Two Outstanding Law Professors Win Top UH-Mānoa Awards | William S. Richardson School of Law

Two Outstanding Law Professors Win Top UH-Mānoa Awards

May 8, 2013

Two William S. Richardson School of Law professors - Melody Kapilialoha MacKenzie and Calvin Pang - have been singled out for top awards from the University of Hawai‘i.

Associate Professor MacKenzie, director and founder of the Ka Huli Ao Center for Excellence in Native Hawaiian Law is being honored with the Regents’ Excellence in Teaching Award, while Associate Professor Pang has been named this year’s winner of the Robert W. Clopton Award for Outstanding Community Service.

The awards convocation took place April 30 in Orvis Hall.

MacKenzie’s teaching award recognizes her remarkable success in establishing and teaching in a center for Native Hawaiian law at UH, as well as for her exceptional abilities in regularly guiding a Second Year Writing Seminar, advising within the Law School’s moot court program, and doing impressive scholarly work.

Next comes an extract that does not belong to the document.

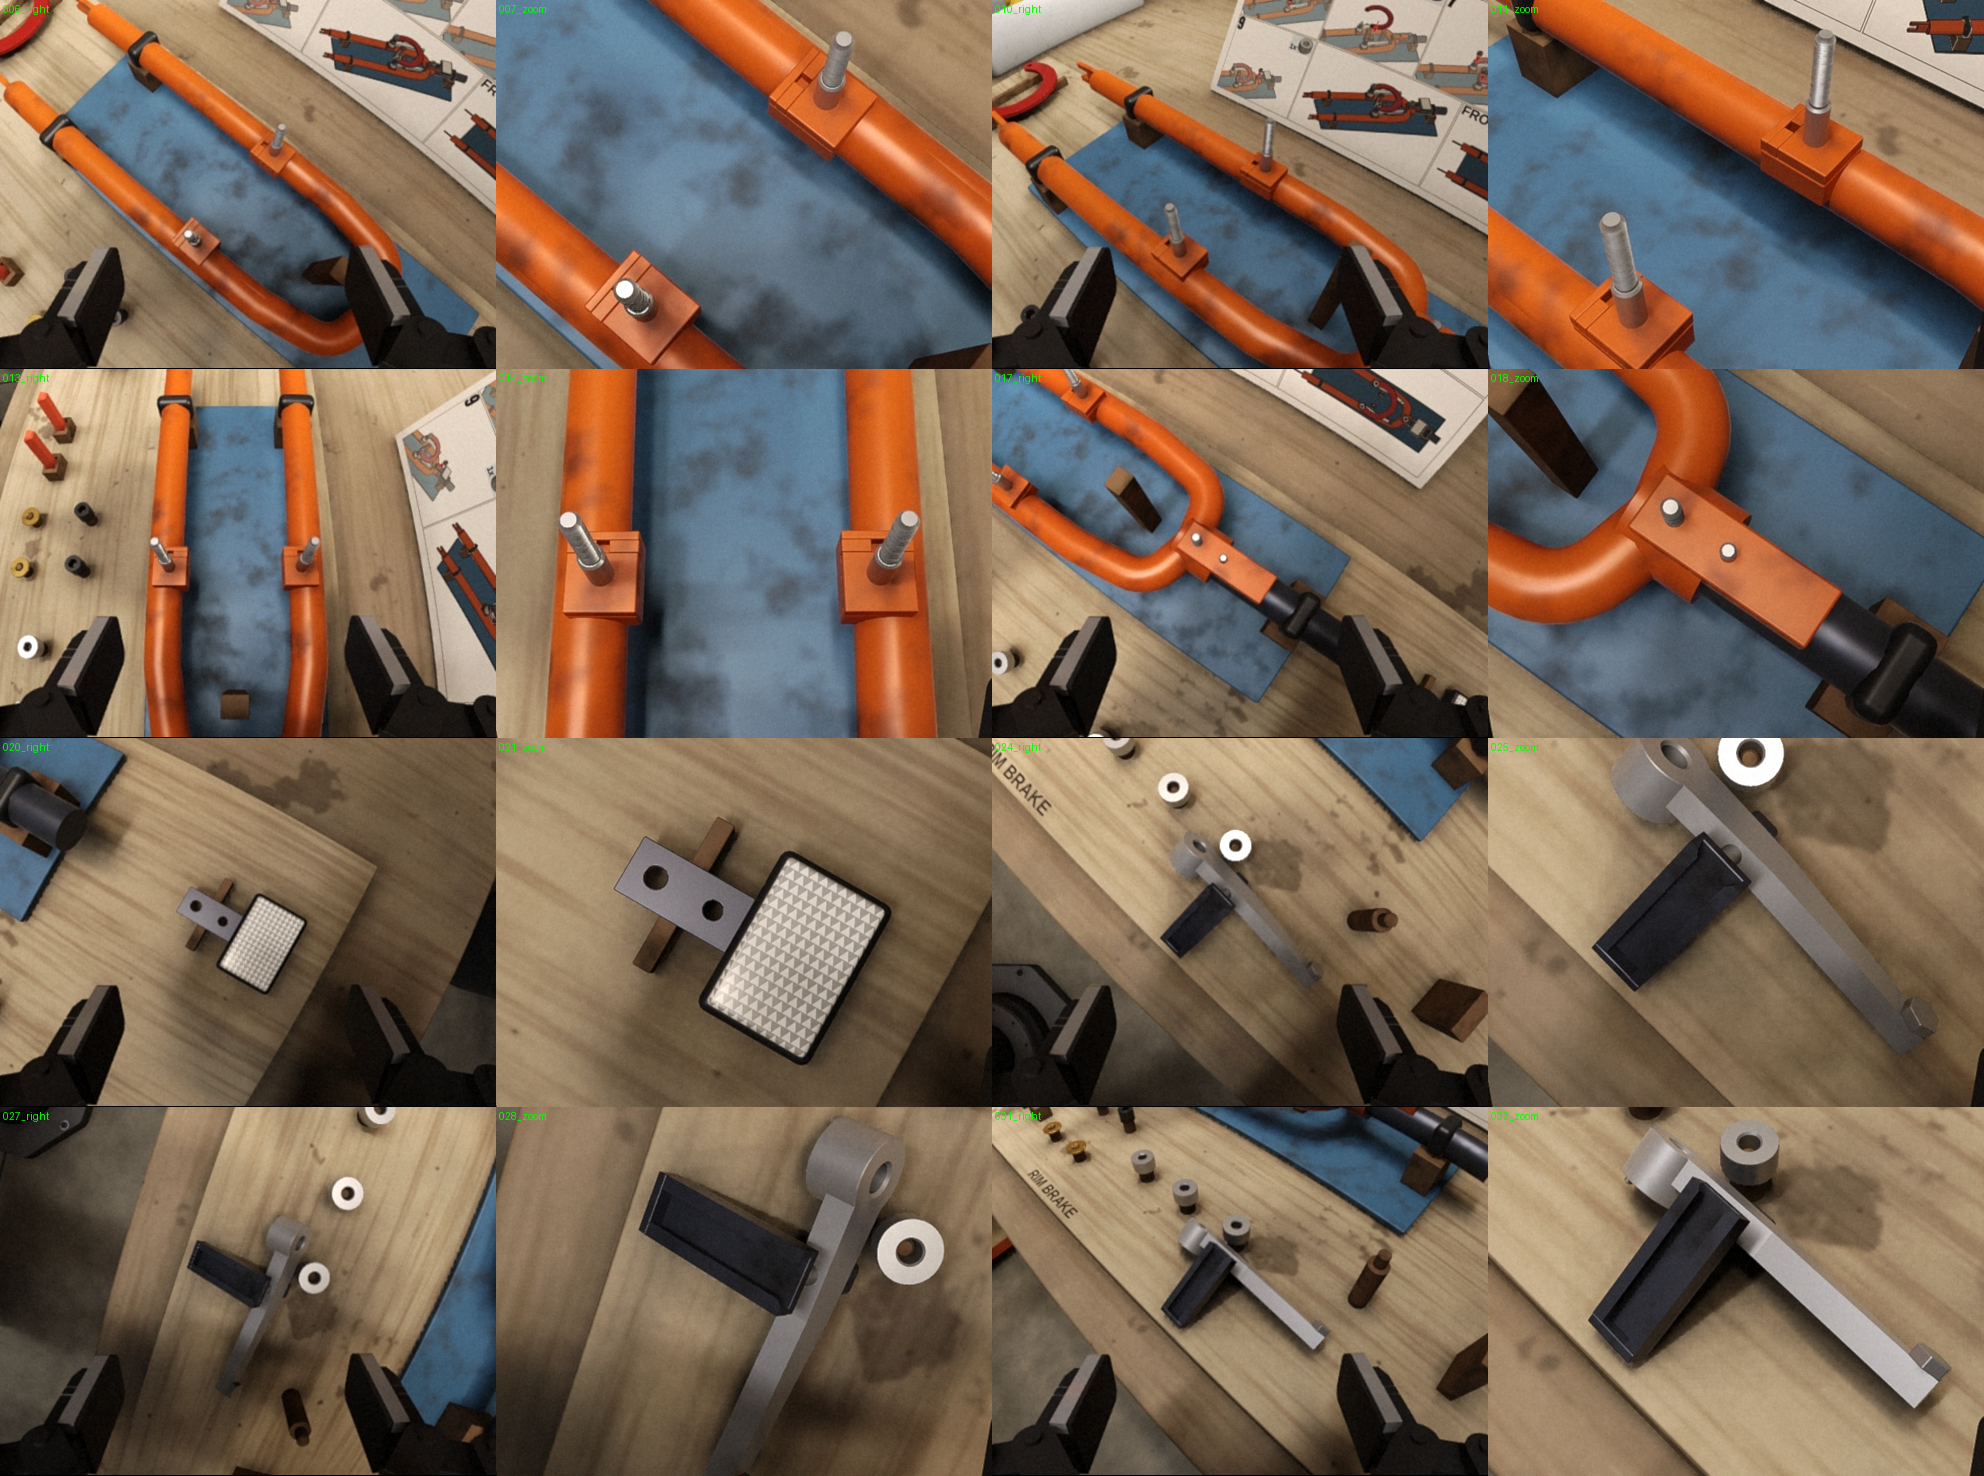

Law Dean Avi Soifer said: “Professor MacKenzie is, at her core, a remarkably generous, forthcoming, and inspiring educator of all kinds of people, and Ka Huli Ao, through her leadership and diplomacy, now serves as an invaluable community resource.”

Soifer said Ka Huli Ao has matured under Professor MacKenzie’s leadership “to the point that it now offers a certificate program for law students who complete a designated curriculum and it also supports first-rate scholarship and runs a range of effective outreach programs.”

Associate Professor Pang’s work is similarly outstanding for his selfless and energetic assistance to some of the most vulnerable in society. Pang has spent years as a board member and chair with the Legal Aid Society of Hawai‘i as well as leading projects for the Hawai‘i Access to Justice Commission.

“Calvin Pang always seems to be the ‘go to’ person in recognizing and doing something about pressing needs,” Soifer said. For example, Soifer added, “When faculty members sought a public interest project several years ago, it was Calvin who made all of the arrangements and led the effort to donate clothing and to serve lunches at River of Life mission.”

Pang volunteers Saturday mornings at the Humane Society, and he is also the faculty member who launched, and for the last decade has led, a unique tradition at the Law School called “Stew Day.” Professors serve a stew lunch to the students and present awards to students after collecting stories of those who did unusually generous things for their fellow students.

Soifer said: “Calvin has consistently gone far beyond his professional duties to lead the fight for - and to achieve - critical legal assistance for those most in need in Hawai‘i.”

The Clopton Award was established in 1977 as a memorial to a long-time College of Education Professor who exemplified academic expertise and community service.